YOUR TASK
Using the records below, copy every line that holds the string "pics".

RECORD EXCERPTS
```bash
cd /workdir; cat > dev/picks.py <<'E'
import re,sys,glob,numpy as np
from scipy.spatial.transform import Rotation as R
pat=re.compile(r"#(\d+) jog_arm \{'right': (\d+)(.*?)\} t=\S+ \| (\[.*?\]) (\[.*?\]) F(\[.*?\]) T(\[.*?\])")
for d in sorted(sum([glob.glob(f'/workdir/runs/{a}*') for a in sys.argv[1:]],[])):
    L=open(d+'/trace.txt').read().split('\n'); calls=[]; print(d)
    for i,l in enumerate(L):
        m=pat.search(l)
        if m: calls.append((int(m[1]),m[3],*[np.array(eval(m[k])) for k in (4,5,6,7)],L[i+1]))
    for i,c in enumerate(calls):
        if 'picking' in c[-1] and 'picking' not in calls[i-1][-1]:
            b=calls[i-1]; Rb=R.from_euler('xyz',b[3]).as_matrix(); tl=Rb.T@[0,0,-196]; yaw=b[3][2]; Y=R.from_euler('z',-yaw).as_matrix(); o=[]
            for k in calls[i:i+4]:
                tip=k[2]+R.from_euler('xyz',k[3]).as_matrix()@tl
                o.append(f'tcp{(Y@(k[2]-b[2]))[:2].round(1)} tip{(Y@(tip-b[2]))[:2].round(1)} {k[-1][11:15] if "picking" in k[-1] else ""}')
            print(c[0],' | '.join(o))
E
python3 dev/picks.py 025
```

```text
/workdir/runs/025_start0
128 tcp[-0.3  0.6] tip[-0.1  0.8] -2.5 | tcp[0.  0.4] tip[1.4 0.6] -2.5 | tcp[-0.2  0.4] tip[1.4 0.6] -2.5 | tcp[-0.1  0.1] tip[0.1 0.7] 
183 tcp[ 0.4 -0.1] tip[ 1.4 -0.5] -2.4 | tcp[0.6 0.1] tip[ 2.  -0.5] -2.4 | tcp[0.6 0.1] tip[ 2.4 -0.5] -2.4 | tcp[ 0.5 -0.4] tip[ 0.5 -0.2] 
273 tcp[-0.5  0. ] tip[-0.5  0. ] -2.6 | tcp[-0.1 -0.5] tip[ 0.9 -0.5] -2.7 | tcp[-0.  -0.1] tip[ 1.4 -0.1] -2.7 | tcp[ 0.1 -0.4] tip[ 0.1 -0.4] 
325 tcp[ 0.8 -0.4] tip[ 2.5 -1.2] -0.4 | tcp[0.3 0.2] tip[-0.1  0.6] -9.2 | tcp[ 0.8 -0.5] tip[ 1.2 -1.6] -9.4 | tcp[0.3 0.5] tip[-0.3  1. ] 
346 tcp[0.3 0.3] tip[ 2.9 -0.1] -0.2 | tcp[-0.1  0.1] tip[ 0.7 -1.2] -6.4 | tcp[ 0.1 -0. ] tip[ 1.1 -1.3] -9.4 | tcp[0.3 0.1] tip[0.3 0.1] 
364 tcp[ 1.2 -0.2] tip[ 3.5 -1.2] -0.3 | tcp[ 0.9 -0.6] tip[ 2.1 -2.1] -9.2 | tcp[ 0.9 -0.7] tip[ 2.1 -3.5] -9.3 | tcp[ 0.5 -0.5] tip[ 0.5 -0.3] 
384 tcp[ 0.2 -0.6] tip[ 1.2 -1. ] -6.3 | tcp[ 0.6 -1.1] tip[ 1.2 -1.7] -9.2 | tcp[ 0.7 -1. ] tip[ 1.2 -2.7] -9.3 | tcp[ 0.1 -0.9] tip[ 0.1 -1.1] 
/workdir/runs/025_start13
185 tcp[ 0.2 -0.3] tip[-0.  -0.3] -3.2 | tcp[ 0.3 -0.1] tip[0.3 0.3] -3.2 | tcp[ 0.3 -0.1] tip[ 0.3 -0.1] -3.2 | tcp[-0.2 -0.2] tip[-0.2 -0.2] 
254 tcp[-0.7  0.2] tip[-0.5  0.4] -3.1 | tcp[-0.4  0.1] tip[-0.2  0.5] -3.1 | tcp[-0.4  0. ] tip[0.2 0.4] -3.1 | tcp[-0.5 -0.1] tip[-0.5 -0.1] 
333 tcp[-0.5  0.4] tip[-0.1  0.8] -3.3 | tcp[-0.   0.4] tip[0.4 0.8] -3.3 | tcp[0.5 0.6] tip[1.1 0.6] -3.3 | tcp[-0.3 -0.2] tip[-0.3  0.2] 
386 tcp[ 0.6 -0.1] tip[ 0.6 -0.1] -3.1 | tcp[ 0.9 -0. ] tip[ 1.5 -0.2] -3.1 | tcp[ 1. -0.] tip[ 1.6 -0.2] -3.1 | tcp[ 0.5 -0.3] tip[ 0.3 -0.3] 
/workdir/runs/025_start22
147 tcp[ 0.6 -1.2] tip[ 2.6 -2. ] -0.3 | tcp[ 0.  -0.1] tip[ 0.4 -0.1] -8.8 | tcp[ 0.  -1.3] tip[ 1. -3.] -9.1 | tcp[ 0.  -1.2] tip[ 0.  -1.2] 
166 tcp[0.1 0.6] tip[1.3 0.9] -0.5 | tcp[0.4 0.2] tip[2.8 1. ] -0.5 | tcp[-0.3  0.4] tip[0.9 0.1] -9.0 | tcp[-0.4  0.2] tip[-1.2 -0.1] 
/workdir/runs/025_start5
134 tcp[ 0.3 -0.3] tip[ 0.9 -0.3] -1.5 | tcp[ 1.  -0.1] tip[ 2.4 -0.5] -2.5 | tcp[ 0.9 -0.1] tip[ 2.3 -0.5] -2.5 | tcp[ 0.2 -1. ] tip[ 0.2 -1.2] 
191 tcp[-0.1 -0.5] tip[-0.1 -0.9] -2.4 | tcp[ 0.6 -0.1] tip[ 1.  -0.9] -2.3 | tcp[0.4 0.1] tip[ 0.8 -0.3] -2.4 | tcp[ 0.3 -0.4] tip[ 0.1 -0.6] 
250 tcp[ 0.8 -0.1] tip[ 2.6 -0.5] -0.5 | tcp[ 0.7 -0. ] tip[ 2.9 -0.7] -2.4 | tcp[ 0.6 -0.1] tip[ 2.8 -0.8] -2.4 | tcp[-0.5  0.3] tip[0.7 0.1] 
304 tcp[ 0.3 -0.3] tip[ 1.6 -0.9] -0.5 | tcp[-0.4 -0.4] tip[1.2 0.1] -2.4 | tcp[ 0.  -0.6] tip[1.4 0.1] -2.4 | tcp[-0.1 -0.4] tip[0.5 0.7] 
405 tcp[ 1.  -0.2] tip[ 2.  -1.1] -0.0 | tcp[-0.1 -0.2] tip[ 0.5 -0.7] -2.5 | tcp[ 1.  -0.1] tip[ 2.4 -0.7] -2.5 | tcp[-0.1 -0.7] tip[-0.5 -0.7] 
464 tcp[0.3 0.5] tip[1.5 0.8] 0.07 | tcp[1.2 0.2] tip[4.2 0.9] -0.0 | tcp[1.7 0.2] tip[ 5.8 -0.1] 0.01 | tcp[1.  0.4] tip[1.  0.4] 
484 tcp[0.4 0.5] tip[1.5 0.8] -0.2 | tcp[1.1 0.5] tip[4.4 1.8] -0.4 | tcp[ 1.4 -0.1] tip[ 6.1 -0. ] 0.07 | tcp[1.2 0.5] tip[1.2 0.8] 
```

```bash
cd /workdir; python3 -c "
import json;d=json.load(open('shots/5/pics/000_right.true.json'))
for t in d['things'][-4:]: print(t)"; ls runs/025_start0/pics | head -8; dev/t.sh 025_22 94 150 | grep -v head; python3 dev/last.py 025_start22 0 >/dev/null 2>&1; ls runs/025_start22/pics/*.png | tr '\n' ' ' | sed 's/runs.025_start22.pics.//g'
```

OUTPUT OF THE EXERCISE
import json;d=json.load(open('shots/5/pics/000_right.true.json'))
for t in d['things'][-4:]: print(t)"; ls runs/025_start0/pics | head -8; dev/t.sh 025_22 94 150 | grep -v head; python3 dev/last.py 025_start22 0 >/dev/null 2>&1; ls runs/025_start22/pics/*.png | tr '\n' ' ' | sed 's/runs.025_start22.pics.//g'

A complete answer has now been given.